= Kundanlal Dholakia =

Indian politician

Kundanlal Dholakia (10 August 1920 – 8 March 2011) was a politician from Gujarat. He was born in Calcutta to Jashwantray and Jiviben. He started his career as lawyer and was president of Kutch District Bar Association for year 1965–66. He married Harsuta. He was member of erstwhile Bombay Assembly from 1957 to 1960 and Gujarat Assembly from 1960 to 1962 as a member of pre-Indira Congress party from Bhuj. In 1962 elections as candidate of Congress from Bhuj, he lost to independent candidate Gulabshankar Amritlal. After split of Congress in 1969 he became associated with Indian National Congress (Organisation) and was elected as a member of Gujarat Legislative Assembly for 1975-80 again from Bhuj. He was the speaker of Gujarat Assembly from June 1975 to March 1977 and then from April 1977 to June 1980. He worked actively during the earthquake and drought in Kutch during 1956. In 2009, he was awarded Gujarat Pratibha Award.

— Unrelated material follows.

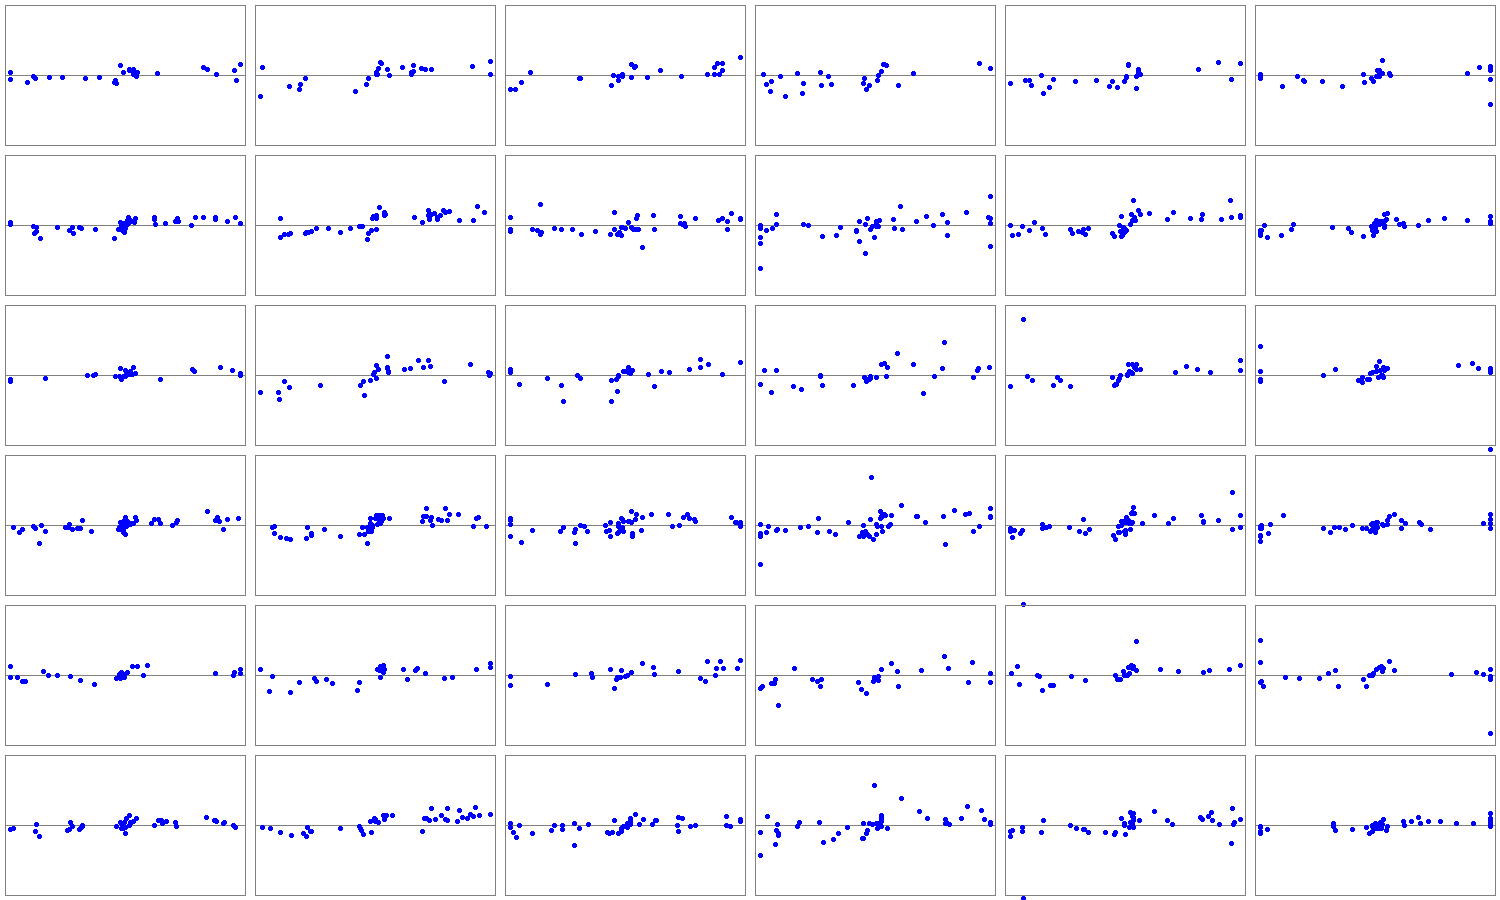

His other major contribution was as a historian, he penned down history of Kutch in books - ‘Shruti ane Smruti: Kutch’ and ‘Kutch na antarango’ both wonderful books on Kutch's recent history. His major contribution to contemporary history of Gujarat was his book ‘Samayne sathvare Gujarat.’ This is most probably the only book that narrates Gujarat's political history between 1952 and 2009 in continuing chapters. Dholakia's book was first published in 1991. Though, Dholakia was from Congress party, he didn't rescue himself from writing something against Congress Chief Ministers of Gujarat while penning down contemporary history. After every few years he would add other chapters on recent political affairs. Thus the subsequent editions with added chapters were published in 1994, 2005 and finally in 2010. One has to take note that as a historian, he was active right till his death at age of 90 in 2011 and his last writings were published just a year before in 2010.